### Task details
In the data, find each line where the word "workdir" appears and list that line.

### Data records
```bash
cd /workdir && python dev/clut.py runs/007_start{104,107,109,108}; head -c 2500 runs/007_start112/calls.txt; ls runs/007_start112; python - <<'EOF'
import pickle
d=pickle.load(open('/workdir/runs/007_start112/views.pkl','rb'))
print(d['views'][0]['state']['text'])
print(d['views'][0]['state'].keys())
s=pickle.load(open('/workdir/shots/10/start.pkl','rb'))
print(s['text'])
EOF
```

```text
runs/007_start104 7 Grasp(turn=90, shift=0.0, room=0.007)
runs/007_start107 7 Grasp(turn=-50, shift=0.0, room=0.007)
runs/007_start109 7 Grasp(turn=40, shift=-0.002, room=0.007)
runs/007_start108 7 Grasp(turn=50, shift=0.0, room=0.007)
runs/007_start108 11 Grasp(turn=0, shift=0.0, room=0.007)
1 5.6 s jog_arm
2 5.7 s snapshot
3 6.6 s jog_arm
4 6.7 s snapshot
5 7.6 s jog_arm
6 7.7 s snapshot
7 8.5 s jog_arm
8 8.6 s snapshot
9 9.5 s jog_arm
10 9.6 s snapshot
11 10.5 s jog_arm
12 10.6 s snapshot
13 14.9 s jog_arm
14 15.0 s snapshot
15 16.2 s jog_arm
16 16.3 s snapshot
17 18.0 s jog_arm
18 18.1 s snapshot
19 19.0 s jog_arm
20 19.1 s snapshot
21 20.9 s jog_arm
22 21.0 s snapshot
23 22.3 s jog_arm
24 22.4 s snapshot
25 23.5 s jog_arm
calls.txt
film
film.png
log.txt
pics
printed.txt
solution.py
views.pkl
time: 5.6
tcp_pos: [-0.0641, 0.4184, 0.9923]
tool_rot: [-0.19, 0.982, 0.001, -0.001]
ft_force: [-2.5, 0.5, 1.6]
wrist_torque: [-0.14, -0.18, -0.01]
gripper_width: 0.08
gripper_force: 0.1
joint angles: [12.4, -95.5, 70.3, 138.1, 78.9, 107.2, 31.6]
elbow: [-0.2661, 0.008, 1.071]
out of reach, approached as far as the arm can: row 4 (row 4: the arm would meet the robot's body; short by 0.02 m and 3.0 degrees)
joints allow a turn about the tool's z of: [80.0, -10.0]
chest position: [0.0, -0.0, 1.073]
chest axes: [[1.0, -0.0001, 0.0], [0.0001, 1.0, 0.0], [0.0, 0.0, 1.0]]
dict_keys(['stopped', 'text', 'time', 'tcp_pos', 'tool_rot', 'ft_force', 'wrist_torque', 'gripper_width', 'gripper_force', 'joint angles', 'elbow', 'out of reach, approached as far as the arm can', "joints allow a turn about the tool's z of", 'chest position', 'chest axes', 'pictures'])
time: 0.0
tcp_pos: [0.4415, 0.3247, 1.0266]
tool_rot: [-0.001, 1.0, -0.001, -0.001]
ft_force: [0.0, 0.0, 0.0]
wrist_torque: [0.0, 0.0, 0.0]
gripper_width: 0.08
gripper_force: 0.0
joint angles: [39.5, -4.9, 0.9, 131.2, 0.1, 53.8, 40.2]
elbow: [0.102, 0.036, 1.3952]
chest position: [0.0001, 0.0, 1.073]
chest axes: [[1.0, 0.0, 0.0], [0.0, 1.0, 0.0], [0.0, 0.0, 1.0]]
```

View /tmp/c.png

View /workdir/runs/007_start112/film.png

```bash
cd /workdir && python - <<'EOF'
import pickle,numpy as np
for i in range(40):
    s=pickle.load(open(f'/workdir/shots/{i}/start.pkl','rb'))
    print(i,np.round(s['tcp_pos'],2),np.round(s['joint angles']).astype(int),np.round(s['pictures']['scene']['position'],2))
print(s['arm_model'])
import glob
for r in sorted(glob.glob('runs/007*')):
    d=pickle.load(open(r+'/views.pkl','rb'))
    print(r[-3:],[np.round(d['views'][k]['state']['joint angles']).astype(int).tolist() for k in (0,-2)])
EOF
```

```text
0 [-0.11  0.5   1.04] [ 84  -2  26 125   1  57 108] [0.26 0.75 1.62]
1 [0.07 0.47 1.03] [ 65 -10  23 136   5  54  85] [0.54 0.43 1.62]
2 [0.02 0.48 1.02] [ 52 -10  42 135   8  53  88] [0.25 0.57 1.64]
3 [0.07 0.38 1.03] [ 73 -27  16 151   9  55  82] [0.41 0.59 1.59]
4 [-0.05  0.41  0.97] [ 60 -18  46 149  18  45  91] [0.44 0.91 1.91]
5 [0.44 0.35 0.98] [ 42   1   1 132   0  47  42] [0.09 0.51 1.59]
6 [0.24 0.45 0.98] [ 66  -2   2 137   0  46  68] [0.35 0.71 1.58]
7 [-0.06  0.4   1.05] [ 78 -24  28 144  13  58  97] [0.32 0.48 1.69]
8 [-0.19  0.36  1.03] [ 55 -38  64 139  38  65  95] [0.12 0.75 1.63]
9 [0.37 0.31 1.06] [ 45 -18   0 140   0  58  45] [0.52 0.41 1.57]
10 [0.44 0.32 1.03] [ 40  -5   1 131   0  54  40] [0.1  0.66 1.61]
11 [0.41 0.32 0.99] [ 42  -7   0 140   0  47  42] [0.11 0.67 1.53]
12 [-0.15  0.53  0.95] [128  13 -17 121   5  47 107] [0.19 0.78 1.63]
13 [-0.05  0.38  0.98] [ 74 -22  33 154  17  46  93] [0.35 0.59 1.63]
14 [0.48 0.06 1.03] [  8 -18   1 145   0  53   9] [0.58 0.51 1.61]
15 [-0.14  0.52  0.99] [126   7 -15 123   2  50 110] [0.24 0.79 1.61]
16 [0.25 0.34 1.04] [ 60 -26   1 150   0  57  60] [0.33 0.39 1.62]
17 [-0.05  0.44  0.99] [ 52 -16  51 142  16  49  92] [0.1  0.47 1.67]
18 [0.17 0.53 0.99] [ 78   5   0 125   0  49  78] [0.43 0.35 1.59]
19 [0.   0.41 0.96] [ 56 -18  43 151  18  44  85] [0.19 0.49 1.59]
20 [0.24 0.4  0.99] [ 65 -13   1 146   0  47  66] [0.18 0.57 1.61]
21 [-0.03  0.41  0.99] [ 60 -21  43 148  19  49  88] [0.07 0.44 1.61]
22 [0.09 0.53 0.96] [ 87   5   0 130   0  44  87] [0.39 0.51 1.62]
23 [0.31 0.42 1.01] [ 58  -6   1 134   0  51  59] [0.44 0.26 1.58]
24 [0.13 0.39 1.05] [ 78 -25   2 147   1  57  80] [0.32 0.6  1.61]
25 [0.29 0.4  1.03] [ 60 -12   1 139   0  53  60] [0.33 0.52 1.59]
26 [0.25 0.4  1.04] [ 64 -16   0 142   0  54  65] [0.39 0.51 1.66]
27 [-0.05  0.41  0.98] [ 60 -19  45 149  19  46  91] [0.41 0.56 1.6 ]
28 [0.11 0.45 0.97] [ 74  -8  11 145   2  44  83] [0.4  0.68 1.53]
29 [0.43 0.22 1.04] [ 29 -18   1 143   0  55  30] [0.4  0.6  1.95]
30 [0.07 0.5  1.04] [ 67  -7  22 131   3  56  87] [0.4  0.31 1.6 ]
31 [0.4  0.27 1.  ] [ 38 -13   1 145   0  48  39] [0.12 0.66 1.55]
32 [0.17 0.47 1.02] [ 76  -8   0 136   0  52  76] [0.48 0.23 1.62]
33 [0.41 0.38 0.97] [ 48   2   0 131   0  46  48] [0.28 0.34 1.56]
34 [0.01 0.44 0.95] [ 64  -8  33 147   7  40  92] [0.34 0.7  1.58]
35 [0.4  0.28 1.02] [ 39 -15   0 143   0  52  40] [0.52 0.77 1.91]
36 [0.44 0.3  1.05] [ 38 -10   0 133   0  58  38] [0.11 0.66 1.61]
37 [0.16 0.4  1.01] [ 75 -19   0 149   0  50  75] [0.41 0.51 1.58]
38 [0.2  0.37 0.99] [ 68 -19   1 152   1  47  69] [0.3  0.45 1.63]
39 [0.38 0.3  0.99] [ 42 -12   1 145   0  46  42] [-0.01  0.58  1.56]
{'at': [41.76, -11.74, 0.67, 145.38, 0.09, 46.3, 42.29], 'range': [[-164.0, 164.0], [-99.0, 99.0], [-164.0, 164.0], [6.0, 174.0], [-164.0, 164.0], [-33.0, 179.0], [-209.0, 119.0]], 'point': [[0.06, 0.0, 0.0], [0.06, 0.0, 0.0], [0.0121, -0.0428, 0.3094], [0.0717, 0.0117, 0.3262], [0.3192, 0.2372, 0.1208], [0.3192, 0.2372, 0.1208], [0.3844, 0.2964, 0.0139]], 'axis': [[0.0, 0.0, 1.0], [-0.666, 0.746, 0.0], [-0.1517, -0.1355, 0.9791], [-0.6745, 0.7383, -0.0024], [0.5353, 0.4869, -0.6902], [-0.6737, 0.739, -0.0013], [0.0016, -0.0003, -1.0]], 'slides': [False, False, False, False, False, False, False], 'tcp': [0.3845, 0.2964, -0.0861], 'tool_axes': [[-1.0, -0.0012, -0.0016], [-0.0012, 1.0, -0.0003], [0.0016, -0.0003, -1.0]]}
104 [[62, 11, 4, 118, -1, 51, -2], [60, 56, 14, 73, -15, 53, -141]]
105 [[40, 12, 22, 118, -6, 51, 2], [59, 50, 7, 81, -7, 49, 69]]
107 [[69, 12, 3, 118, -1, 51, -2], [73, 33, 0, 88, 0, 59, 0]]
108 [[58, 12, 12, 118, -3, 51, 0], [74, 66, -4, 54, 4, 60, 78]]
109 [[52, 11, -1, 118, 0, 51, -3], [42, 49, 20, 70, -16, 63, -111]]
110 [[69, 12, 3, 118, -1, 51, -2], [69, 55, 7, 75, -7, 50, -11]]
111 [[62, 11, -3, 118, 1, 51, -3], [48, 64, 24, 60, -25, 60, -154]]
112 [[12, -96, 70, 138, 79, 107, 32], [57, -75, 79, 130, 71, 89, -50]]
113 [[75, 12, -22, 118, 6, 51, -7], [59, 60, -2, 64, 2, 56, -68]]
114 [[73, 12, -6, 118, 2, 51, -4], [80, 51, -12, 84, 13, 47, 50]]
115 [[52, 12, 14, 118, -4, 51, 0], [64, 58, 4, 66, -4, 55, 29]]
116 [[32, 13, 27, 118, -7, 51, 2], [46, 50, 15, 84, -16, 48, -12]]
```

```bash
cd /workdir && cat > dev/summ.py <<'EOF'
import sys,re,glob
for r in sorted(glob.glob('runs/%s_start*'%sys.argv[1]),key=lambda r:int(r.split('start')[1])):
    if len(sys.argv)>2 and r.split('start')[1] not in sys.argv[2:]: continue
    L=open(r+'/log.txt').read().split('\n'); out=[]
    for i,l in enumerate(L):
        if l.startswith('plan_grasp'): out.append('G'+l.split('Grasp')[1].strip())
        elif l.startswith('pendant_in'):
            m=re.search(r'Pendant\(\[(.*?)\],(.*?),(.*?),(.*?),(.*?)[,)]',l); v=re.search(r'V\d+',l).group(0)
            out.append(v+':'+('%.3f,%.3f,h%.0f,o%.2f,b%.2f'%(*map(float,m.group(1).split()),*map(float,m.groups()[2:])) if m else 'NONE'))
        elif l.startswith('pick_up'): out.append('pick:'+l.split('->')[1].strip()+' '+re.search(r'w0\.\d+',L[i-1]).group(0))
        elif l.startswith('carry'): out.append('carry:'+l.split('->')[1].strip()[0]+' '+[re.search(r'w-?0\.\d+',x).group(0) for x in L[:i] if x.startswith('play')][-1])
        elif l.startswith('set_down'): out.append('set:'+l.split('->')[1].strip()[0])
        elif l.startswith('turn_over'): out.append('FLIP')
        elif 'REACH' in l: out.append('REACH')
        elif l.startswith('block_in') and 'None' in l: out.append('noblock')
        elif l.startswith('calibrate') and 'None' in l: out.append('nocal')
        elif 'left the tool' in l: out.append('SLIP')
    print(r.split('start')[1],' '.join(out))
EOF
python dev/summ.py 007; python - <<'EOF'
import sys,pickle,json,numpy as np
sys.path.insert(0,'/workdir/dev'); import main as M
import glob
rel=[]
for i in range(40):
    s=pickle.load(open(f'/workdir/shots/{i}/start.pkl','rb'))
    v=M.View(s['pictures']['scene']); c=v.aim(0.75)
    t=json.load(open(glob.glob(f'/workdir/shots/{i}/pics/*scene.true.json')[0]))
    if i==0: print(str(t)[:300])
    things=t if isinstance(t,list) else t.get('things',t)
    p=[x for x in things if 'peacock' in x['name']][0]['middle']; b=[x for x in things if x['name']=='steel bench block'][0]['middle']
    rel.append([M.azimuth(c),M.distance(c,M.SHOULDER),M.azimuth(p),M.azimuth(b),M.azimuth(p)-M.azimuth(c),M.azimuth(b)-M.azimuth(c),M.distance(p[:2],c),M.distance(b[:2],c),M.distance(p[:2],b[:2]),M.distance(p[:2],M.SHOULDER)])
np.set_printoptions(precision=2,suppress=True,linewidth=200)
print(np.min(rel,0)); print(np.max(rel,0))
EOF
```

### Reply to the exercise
cd /workdir && python dev/clut.py runs/007_start{104,107,109,108}; head -c 2500 runs/007_start112/calls.txt; ls runs/007_start112; python - <<'EOF'
d=pickle.load(open('/workdir/runs/007_start112/views.pkl','rb'))
s=pickle.load(open('/workdir/shots/10/start.pkl','rb'))
View /workdir/runs/007_start112/film.png
cd /workdir && python - <<'EOF'
    s=pickle.load(open(f'/workdir/shots/{i}/start.pkl','rb'))
cd /workdir && cat > dev/summ.py <<'EOF'
sys.path.insert(0,'/workdir/dev'); import main as M
    s=pickle.load(open(f'/workdir/shots/{i}/start.pkl','rb'))
    t=json.load(open(glob.glob(f'/workdir/shots/{i}/pics/*scene.true.json')[0]))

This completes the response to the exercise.